Some (more) Thoughts on Church

Tony SigRather than going headlong into talking about ‘homosexuality’ I want to go a rather different route than I am used to seeing in these kinds of conversations.  Usually we jump right into the gay boat, with all sorts of loaded questions and assumptions.  Which inevitably leads down the road where the two sides get fixed again into a trench.  Also, there are certain weasel words that creep into the venacular:  words like “equality” “(full) inclusion” “rights” etc….

Instead I want to speak briefly of the Church, concieved as a whole, of those members who the Spirit has gifted and equipped in different ways.  I suspect I will say almost nothing controversial or new, but that’s the point.

In Ephesians Paul (yes I think it’s Paul, now the “pastorals” are a different story) sets out the grand vision of God plan now revealed.  In chp.3 he proclaims the Gospel which till this time had been ‘hidden’ awaiting the right time.  Then he begins to show how this plan is worked out in the Church.  So we see in chp.4 a sort of ad hoc list of giftings that Christ gives to his people.  A similar list shows up in 1 Corinthians 12-14.  To go through each ‘gift’ systematically would, I think, betray the way in which Paul writes.  He is certainly not meaning that these are the only gifts of Christ to his people, otherwise the lists might have needed to have been identical!  Rather the point is that the holiness bestowed on every Christian in unique, and unity comes when these giftings are put to use for the building up and training of the Church for the purpose of mission (“for the work of ministry”).

What are some of the callings and gifts that we see in the Church? (I am presupposing some sort of hierarchical structure, even if in many protestant churches it is not a sacramental role)

Well, for most Christians there is the four-fold ministry of laypersons, deacons, priests, and bishops.

Lay:  Most Christians will work their whole lives in the wider realm of the world.  This should not be seen as an absence of a calling.  Indeed, in many traditions, lay people can be amongst the greatest theologians, teachers, servants, etc… in the Church.  Think of all the great monastic thinkers who refused ordination, and how they shaped the whole of Christian thought.  Perhaps this as a ‘category’ is much too broad.  Within this sphere we see the great diversity of the Spirit working itself out for the building of the Church and the proclaimation of the Gospel.  It is no mean calling to not be called to what we might think of as “ordained” ministry.

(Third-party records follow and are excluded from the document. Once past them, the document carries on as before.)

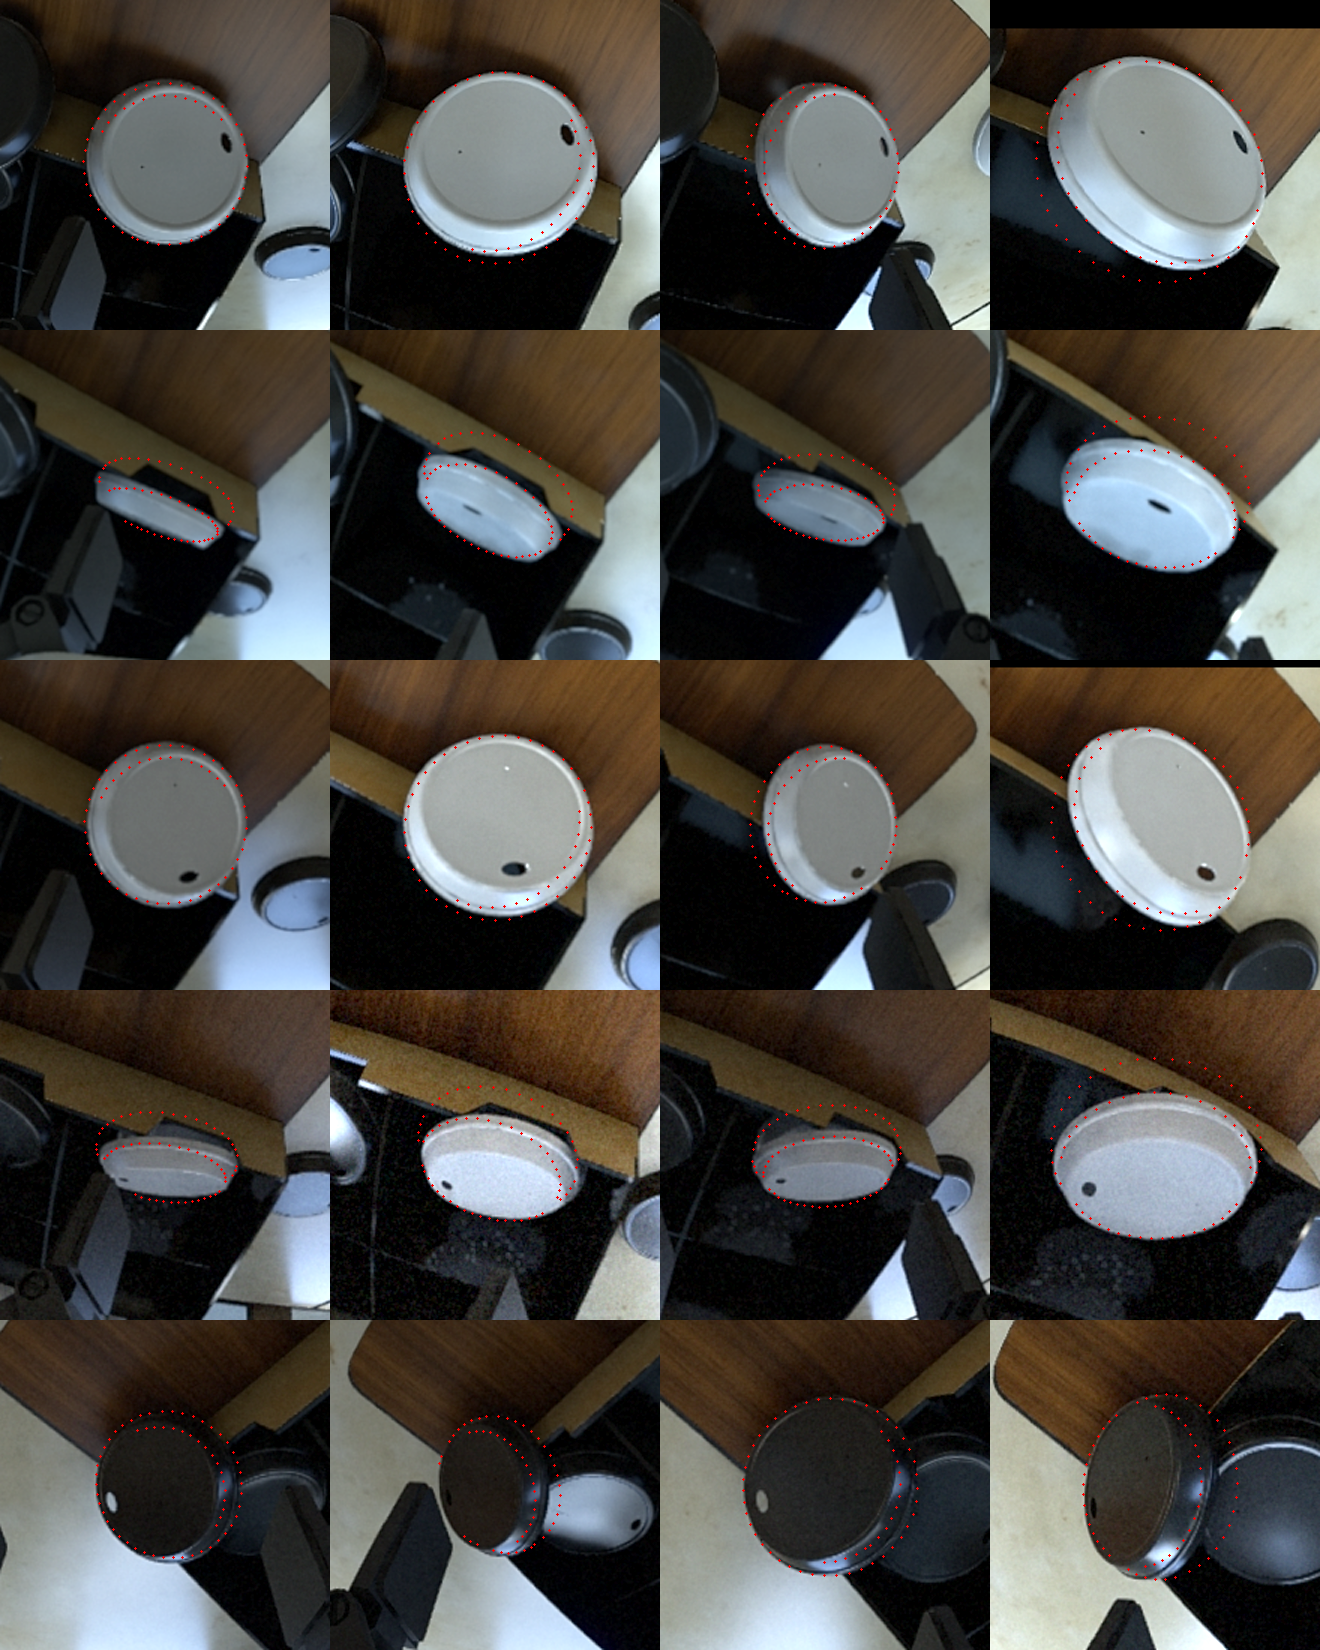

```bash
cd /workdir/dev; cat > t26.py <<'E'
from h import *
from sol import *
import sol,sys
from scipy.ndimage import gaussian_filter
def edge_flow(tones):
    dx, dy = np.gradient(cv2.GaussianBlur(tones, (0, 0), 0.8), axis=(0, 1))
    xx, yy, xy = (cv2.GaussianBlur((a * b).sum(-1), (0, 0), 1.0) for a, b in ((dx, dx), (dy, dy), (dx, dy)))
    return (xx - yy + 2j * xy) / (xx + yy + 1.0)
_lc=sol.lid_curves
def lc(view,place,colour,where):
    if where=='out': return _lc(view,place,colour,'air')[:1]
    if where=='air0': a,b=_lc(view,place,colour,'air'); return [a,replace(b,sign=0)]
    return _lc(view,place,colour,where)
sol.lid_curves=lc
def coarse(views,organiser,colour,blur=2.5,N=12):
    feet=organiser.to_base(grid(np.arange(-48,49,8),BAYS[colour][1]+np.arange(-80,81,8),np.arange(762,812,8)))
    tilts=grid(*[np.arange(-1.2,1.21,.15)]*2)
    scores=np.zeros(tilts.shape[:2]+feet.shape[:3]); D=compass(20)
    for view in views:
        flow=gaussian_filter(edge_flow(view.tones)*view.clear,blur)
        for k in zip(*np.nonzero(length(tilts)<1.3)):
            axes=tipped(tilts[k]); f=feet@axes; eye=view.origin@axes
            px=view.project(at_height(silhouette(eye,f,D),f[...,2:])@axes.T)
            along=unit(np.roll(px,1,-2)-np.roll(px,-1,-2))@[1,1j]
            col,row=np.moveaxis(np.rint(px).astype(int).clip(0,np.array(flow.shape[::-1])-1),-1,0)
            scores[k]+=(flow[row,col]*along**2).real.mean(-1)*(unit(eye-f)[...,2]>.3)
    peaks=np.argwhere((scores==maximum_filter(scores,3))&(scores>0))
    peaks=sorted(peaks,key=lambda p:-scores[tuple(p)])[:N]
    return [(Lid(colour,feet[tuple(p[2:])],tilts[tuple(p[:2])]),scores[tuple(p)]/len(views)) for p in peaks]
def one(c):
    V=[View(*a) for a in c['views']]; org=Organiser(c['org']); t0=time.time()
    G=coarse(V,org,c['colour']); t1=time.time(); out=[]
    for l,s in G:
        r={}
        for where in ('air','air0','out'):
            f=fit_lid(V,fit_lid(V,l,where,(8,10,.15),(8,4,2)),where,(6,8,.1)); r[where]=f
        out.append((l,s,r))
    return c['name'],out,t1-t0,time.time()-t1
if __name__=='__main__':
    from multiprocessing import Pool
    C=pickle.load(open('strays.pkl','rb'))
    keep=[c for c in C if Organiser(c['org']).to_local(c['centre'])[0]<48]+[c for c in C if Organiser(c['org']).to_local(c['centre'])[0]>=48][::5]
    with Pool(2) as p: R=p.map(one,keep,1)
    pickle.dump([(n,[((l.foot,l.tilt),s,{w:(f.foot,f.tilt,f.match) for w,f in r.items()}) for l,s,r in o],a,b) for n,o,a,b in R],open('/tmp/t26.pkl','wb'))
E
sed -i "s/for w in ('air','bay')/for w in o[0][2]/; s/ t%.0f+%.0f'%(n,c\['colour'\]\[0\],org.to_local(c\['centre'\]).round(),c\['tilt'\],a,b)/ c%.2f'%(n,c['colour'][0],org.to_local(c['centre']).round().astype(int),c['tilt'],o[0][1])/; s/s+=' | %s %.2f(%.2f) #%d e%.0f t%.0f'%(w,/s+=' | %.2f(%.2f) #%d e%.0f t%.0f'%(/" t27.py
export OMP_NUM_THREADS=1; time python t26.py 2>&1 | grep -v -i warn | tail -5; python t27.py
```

Deacons:  In most Christian traditions, both men and women, married and celibate can be deacons.  This holds true even in Eastern Orthodoxy, and some are pushing for a renewal of women in the diaconate in this venerable tradition.  It would be hard to pin down what this means outside the context of the various bodies, but we might think of it as a sort of intensified lay ministry.  In many Evangelical churches, deacons guide the parish in making financial decisions, and even help decide who will be their next pastor.  In many liturgical traditions, deacons are able to perform many liturgical functions that “ordinary” laypeople are not allowed to do.  This seems to me to be a rather neglected role in the Church, one which I hope will fill out and be renewed.

Priest/Pastor:  Of course this does not need much explaining.  Pastors are the shepherds of the people, a focus of unity in a parish, the one who can perform the Holy Eucharist and/or the one responsible for preaching and oh so much more.  As a Pastor’s Kid I could wax eloquent but I won’t.

Bishop:  The big poopa.  The continuity with the Apostles, the focus of unity, the person who allows for worldwide mission and encouragement.

Monastic Orders:  Metropolitan Kallistos Ware said in his great little book on Orthodoxy that “renewal always comes from the monastics.”  Unfortunately this is not a visible aspect of Church life in most Protestant communities.  Indeed, in all but a few it is non-existant.  This is a shame, and might perhaps shed some light on the current issue in question.  Monastic orders constantly remind the Church of aspects of itself that it cannot as a whole yet attain.  Priests have the parish, Bishops the diocese, but monks and nuns have only prayer and service.  They are in many ways the “foot soldiers” of the Church.  They do everything from intercessary prayer, to seminary and school teaching, caring for the poor, missions, and theologize.  It is my hope that “New Monasticism” will be able to accomplish for Protestantism what traditional orders have done for the Church through history.  Did I mention that they make killer beer?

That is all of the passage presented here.